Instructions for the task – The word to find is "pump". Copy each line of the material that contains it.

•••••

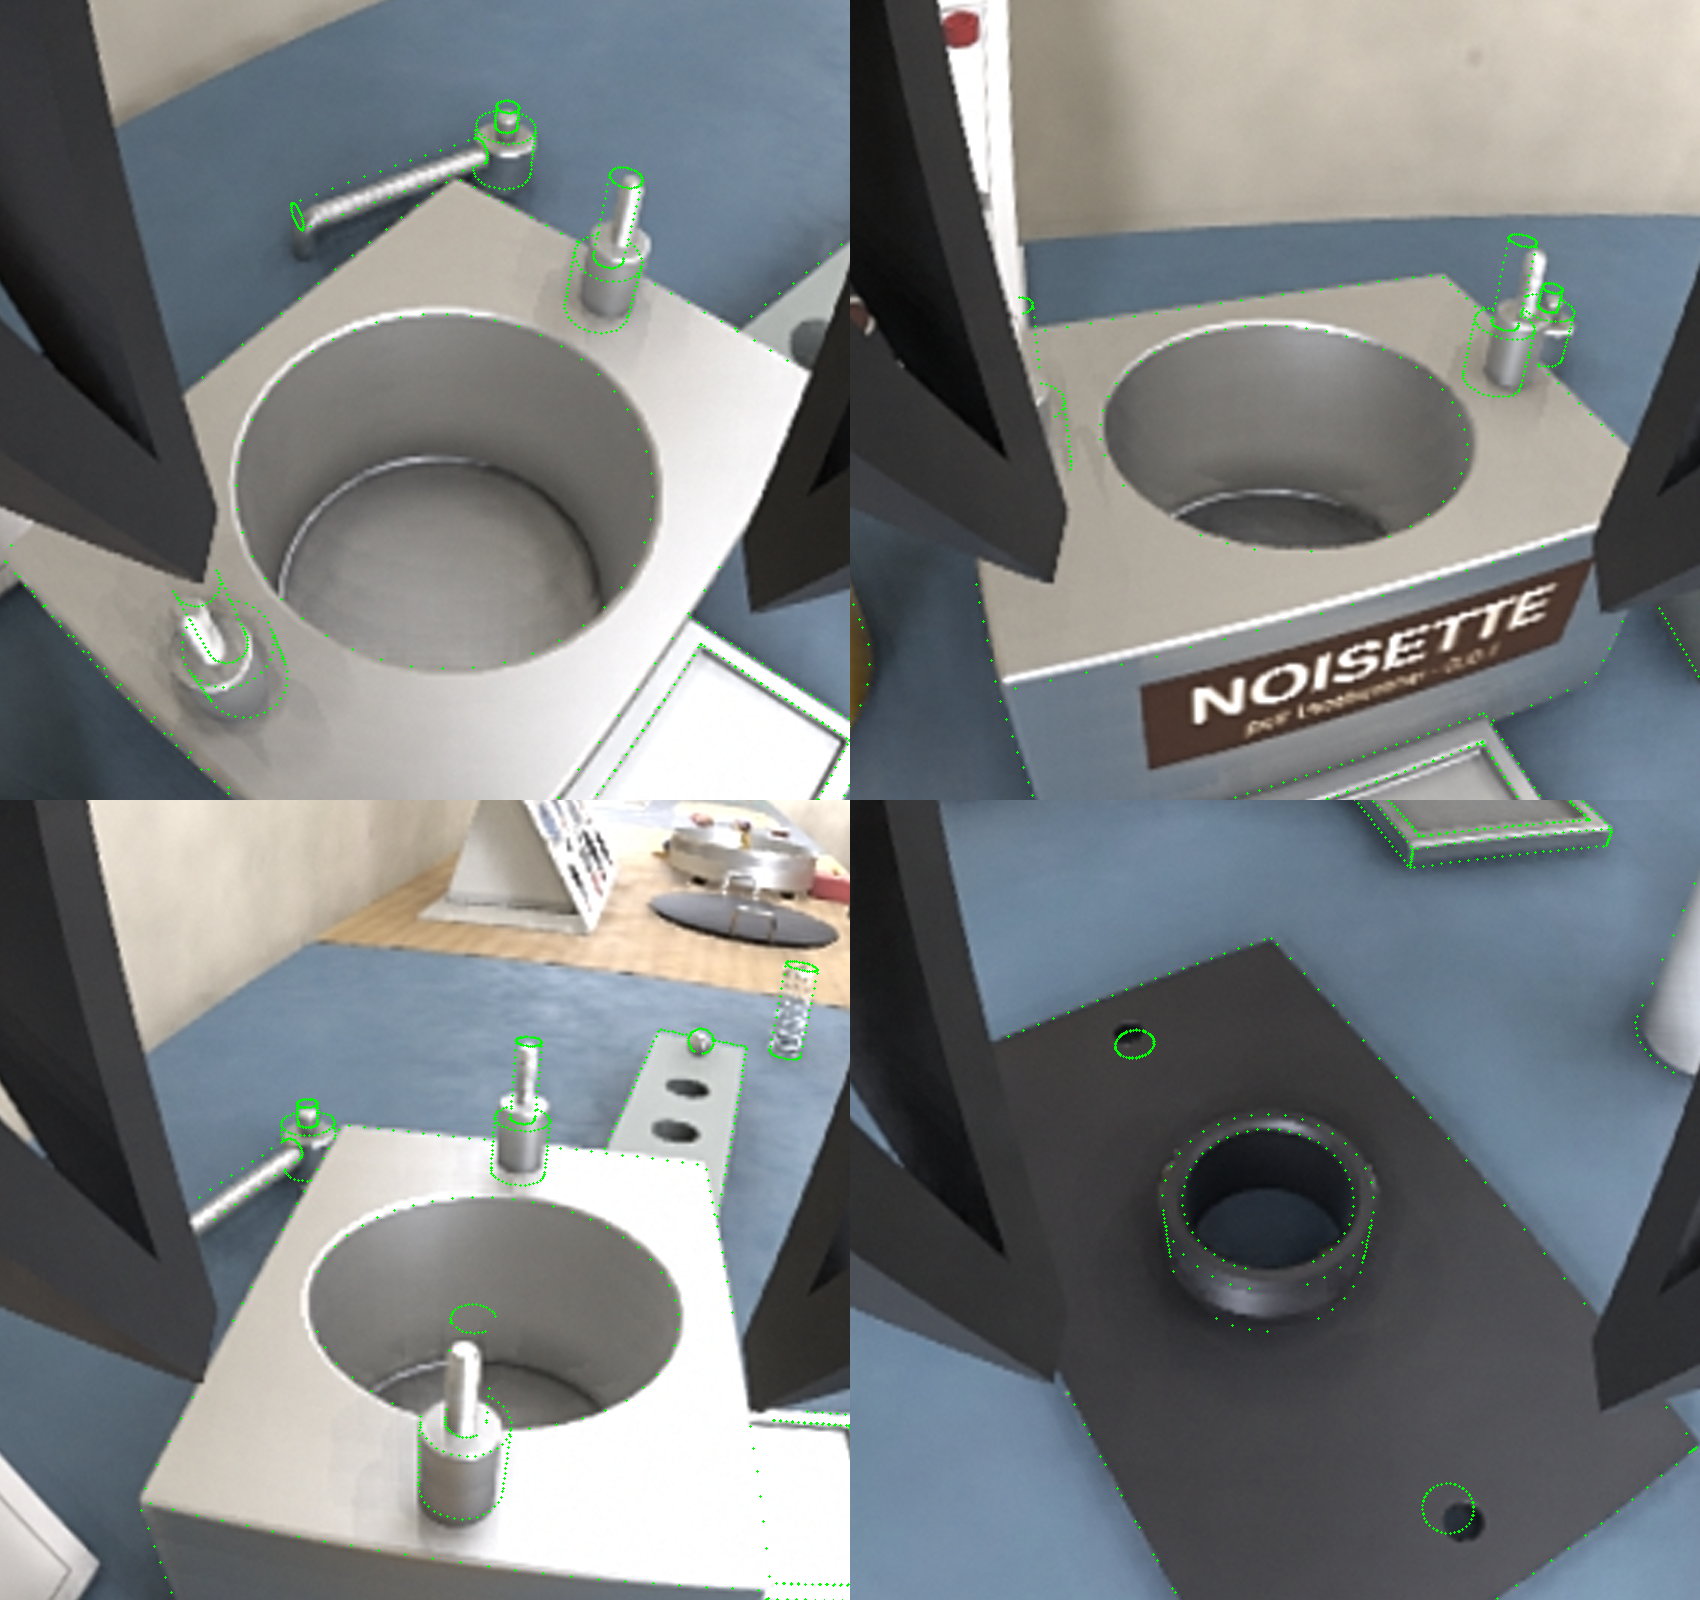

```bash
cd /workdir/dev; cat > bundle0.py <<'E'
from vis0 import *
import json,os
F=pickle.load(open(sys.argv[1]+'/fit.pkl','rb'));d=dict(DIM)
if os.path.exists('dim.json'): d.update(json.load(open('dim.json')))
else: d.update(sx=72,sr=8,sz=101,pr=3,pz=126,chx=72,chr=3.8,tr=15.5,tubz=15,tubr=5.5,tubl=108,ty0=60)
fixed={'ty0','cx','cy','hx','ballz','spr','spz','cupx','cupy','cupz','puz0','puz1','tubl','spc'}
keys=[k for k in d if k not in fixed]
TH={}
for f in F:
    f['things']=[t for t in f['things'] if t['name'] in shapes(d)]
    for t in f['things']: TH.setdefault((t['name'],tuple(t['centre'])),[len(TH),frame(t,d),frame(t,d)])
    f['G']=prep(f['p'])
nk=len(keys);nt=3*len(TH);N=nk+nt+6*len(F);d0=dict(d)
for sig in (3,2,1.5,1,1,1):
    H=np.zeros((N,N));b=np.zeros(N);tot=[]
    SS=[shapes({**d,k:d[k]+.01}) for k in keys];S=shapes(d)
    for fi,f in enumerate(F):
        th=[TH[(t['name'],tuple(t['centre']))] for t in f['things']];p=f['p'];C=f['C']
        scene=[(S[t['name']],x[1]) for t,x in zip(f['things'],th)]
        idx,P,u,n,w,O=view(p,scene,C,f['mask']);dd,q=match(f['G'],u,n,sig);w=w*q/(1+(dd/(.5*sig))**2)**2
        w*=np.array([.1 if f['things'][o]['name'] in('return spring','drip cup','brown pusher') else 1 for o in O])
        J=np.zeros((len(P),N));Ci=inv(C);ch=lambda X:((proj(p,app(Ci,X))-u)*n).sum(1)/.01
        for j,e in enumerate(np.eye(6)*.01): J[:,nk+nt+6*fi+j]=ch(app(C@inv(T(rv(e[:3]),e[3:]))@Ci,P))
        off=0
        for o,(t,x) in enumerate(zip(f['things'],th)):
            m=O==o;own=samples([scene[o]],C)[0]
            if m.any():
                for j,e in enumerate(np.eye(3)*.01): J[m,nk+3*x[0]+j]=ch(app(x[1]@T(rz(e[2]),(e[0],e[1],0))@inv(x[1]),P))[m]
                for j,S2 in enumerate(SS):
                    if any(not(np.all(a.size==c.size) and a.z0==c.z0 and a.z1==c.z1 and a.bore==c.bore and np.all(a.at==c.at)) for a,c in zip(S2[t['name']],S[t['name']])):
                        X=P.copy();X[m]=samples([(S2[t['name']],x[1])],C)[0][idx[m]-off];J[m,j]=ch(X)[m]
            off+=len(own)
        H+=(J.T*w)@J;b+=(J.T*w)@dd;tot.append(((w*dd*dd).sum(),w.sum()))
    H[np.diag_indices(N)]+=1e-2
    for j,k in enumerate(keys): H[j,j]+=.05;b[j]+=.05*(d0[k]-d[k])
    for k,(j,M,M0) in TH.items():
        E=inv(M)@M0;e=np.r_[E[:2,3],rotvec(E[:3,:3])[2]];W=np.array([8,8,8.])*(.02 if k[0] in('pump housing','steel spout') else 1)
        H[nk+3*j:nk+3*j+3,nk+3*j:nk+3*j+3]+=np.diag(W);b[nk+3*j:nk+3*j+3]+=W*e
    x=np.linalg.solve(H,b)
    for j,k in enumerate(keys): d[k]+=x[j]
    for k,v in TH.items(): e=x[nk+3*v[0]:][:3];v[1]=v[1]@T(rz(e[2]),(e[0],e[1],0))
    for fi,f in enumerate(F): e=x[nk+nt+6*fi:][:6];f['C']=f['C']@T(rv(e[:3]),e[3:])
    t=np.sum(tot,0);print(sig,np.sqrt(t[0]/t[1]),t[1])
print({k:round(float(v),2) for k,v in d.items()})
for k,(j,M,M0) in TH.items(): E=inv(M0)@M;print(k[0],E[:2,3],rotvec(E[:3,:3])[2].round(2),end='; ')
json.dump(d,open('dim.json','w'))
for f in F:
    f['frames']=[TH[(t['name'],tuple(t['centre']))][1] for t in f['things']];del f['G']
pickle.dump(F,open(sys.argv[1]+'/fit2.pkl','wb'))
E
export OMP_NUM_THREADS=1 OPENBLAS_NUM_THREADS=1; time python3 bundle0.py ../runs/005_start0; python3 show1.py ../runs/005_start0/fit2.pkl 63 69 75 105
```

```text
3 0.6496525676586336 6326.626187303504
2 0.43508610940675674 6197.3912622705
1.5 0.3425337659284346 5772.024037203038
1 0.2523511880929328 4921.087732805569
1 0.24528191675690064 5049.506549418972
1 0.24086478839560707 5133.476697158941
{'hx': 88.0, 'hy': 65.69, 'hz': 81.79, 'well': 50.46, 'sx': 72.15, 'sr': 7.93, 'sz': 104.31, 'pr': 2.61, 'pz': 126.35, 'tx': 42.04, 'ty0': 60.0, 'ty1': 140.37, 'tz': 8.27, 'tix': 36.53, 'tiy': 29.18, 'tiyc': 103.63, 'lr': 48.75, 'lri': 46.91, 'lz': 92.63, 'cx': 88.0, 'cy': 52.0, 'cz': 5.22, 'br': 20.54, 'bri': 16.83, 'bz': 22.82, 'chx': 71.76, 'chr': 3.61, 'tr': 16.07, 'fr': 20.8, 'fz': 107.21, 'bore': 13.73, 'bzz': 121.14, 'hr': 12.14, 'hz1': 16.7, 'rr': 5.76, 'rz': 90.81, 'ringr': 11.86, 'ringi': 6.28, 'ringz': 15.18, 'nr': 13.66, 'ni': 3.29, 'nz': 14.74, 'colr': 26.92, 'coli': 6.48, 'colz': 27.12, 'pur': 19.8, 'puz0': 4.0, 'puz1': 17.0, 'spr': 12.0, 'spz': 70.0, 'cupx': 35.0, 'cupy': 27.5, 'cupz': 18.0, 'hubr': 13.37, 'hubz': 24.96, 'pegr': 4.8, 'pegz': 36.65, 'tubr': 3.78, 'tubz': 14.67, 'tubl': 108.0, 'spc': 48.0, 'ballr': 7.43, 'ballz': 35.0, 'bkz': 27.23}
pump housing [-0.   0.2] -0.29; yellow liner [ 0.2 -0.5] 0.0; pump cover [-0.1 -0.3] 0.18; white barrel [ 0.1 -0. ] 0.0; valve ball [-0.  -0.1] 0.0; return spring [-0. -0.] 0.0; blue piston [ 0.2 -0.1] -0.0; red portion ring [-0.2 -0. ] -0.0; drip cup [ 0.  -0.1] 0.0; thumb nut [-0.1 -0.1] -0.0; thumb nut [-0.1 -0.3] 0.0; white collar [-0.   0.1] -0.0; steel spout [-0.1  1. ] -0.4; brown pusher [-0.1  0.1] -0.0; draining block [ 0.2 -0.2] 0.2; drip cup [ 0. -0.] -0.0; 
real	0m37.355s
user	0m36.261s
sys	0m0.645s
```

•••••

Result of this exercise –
        E=inv(M)@M0;e=np.r_[E[:2,3],rotvec(E[:3,:3])[2]];W=np.array([8,8,8.])*(.02 if k[0] in('pump housing','steel spout') else 1)
pump housing [-0.   0.2] -0.29; yellow liner [ 0.2 -0.5] 0.0; pump cover [-0.1 -0.3] 0.18; white barrel [ 0.1 -0. ] 0.0; valve ball [-0.  -0.1] 0.0; return spring [-0. -0.] 0.0; blue piston [ 0.2 -0.1] -0.0; red portion ring [-0.2 -0. ] -0.0; drip cup [ 0.  -0.1] 0.0; thumb nut [-0.1 -0.1] -0.0; thumb nut [-0.1 -0.3] 0.0; white collar [-0.   0.1] -0.0; steel spout [-0.1  1. ] -0.4; brown pusher [-0.1  0.1] -0.0; draining block [ 0.2 -0.2] 0.2; drip cup [ 0. -0.] -0.0; 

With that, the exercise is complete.